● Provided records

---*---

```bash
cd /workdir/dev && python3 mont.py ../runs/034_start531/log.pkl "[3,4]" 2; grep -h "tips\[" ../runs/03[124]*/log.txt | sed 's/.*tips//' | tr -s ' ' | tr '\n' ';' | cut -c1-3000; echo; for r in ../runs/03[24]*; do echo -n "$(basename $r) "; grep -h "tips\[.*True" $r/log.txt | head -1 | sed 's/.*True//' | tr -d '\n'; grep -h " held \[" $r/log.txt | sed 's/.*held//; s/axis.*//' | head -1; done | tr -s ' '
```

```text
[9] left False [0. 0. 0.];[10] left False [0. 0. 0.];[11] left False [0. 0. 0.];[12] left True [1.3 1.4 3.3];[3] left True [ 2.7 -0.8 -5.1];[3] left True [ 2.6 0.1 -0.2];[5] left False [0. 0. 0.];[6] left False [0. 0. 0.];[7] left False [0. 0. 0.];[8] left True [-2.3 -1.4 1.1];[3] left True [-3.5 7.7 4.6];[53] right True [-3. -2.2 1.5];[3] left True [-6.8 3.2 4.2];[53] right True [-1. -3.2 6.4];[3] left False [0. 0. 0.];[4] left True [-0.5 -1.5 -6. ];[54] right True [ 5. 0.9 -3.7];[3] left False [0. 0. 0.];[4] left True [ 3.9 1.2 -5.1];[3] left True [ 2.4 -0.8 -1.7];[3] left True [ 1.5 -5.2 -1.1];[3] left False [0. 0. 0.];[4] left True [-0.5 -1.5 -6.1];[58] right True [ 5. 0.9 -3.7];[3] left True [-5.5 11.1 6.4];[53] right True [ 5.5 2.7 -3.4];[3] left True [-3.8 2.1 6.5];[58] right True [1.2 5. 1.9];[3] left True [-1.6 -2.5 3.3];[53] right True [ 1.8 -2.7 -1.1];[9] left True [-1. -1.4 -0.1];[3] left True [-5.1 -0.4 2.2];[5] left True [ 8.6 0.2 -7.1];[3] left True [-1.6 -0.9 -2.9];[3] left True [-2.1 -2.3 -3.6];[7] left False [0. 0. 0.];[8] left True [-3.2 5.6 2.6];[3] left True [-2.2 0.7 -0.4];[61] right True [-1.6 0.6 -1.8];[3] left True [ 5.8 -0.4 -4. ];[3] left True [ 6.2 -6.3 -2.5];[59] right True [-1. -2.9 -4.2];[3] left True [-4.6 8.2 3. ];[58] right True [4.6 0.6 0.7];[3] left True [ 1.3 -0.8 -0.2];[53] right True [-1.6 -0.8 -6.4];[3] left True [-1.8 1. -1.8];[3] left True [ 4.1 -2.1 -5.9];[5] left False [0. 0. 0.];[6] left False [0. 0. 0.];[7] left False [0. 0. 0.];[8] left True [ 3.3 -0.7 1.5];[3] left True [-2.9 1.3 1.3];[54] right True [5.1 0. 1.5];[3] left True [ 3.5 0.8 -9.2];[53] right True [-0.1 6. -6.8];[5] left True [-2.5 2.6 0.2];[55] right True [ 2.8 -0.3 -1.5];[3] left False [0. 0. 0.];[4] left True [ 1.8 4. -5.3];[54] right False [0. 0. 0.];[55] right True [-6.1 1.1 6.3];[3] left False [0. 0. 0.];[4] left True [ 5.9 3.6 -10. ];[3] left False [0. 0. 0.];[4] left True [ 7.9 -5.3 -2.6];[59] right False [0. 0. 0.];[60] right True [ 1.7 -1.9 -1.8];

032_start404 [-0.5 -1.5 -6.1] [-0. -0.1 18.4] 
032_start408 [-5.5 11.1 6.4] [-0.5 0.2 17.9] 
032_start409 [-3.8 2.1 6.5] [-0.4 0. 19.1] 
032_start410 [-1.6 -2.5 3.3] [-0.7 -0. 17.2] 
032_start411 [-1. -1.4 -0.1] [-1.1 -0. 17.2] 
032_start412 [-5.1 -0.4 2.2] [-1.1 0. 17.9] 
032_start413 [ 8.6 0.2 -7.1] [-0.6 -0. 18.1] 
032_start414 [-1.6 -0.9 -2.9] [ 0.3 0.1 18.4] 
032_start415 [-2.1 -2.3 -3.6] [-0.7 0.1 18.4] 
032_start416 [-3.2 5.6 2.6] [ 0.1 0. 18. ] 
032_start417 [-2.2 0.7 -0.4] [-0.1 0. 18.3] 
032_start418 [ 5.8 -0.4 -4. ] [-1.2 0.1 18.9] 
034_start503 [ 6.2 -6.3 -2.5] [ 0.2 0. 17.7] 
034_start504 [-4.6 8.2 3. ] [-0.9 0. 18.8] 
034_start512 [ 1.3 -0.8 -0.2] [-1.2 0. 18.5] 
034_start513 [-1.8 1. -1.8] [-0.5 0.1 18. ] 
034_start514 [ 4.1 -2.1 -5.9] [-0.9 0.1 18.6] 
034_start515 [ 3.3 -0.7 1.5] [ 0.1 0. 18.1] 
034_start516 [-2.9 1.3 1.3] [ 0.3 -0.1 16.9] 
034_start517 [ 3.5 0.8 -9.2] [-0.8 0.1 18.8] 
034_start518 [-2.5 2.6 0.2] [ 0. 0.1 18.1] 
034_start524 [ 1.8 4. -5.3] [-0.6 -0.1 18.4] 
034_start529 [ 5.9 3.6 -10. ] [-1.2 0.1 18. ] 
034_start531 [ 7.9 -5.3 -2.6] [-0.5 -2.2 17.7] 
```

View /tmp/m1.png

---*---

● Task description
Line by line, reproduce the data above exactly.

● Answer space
```bash
cd /workdir/dev && python3 mont.py ../runs/034_start531/log.pkl "[3,4]" 2; grep -h "tips\[" ../runs/03[124]*/log.txt | sed 's/.*tips//' | tr -s ' ' | tr '\n' ';' | cut -c1-3000; echo; for r in ../runs/03[24]*; do echo -n "$(basename $r) "; grep -h "tips\[.*True" $r/log.txt | head -1 | sed 's/.*True//' | tr -d '\n'; grep -h " held \[" $r/log.txt | sed 's/.*held//; s/axis.*//' | head -1; done | tr -s ' '
```

```text
[9] left False [0. 0. 0.];[10] left False [0. 0. 0.];[11] left False [0. 0. 0.];[12] left True [1.3 1.4 3.3];[3] left True [ 2.7 -0.8 -5.1];[3] left True [ 2.6 0.1 -0.2];[5] left False [0. 0. 0.];[6] left False [0. 0. 0.];[7] left False [0. 0. 0.];[8] left True [-2.3 -1.4 1.1];[3] left True [-3.5 7.7 4.6];[53] right True [-3. -2.2 1.5];[3] left True [-6.8 3.2 4.2];[53] right True [-1. -3.2 6.4];[3] left False [0. 0. 0.];[4] left True [-0.5 -1.5 -6. ];[54] right True [ 5. 0.9 -3.7];[3] left False [0. 0. 0.];[4] left True [ 3.9 1.2 -5.1];[3] left True [ 2.4 -0.8 -1.7];[3] left True [ 1.5 -5.2 -1.1];[3] left False [0. 0. 0.];[4] left True [-0.5 -1.5 -6.1];[58] right True [ 5. 0.9 -3.7];[3] left True [-5.5 11.1 6.4];[53] right True [ 5.5 2.7 -3.4];[3] left True [-3.8 2.1 6.5];[58] right True [1.2 5. 1.9];[3] left True [-1.6 -2.5 3.3];[53] right True [ 1.8 -2.7 -1.1];[9] left True [-1. -1.4 -0.1];[3] left True [-5.1 -0.4 2.2];[5] left True [ 8.6 0.2 -7.1];[3] left True [-1.6 -0.9 -2.9];[3] left True [-2.1 -2.3 -3.6];[7] left False [0. 0. 0.];[8] left True [-3.2 5.6 2.6];[3] left True [-2.2 0.7 -0.4];[61] right True [-1.6 0.6 -1.8];[3] left True [ 5.8 -0.4 -4. ];[3] left True [ 6.2 -6.3 -2.5];[59] right True [-1. -2.9 -4.2];[3] left True [-4.6 8.2 3. ];[58] right True [4.6 0.6 0.7];[3] left True [ 1.3 -0.8 -0.2];[53] right True [-1.6 -0.8 -6.4];[3] left True [-1.8 1. -1.8];[3] left True [ 4.1 -2.1 -5.9];[5] left False [0. 0. 0.];[6] left False [0. 0. 0.];[7] left False [0. 0. 0.];[8] left True [ 3.3 -0.7 1.5];[3] left True [-2.9 1.3 1.3];[54] right True [5.1 0. 1.5];[3] left True [ 3.5 0.8 -9.2];[53] right True [-0.1 6. -6.8];[5] left True [-2.5 2.6 0.2];[55] right True [ 2.8 -0.3 -1.5];[3] left False [0. 0. 0.];[4] left True [ 1.8 4. -5.3];[54] right False [0. 0. 0.];[55] right True [-6.1 1.1 6.3];[3] left False [0. 0. 0.];[4] left True [ 5.9 3.6 -10. ];[3] left False [0. 0. 0.];[4] left True [ 7.9 -5.3 -2.6];[59] right False [0. 0. 0.];[60] right True [ 1.7 -1.9 -1.8];

032_start404 [-0.5 -1.5 -6.1] [-0. -0.1 18.4] 
032_start408 [-5.5 11.1 6.4] [-0.5 0.2 17.9] 
032_start409 [-3.8 2.1 6.5] [-0.4 0. 19.1] 
032_start410 [-1.6 -2.5 3.3] [-0.7 -0. 17.2] 
032_start411 [-1. -1.4 -0.1] [-1.1 -0. 17.2] 
032_start412 [-5.1 -0.4 2.2] [-1.1 0. 17.9] 
032_start413 [ 8.6 0.2 -7.1] [-0.6 -0. 18.1] 
032_start414 [-1.6 -0.9 -2.9] [ 0.3 0.1 18.4] 
032_start415 [-2.1 -2.3 -3.6] [-0.7 0.1 18.4] 
032_start416 [-3.2 5.6 2.6] [ 0.1 0. 18. ] 
032_start417 [-2.2 0.7 -0.4] [-0.1 0. 18.3] 
032_start418 [ 5.8 -0.4 -4. ] [-1.2 0.1 18.9] 
034_start503 [ 6.2 -6.3 -2.5] [ 0.2 0. 17.7] 
034_start504 [-4.6 8.2 3. ] [-0.9 0. 18.8] 
034_start512 [ 1.3 -0.8 -0.2] [-1.2 0. 18.5] 
034_start513 [-1.8 1. -1.8] [-0.5 0.1 18. ] 
034_start514 [ 4.1 -2.1 -5.9] [-0.9 0.1 18.6] 
034_start515 [ 3.3 -0.7 1.5] [ 0.1 0. 18.1] 
034_start516 [-2.9 1.3 1.3] [ 0.3 -0.1 16.9] 
034_start517 [ 3.5 0.8 -9.2] [-0.8 0.1 18.8] 
034_start518 [-2.5 2.6 0.2] [ 0. 0.1 18.1] 
034_start524 [ 1.8 4. -5.3] [-0.6 -0.1 18.4] 
034_start529 [ 5.9 3.6 -10. ] [-1.2 0.1 18. ] 
034_start531 [ 7.9 -5.3 -2.6] [-0.5 -2.2 17.7] 
```

View /tmp/m1.png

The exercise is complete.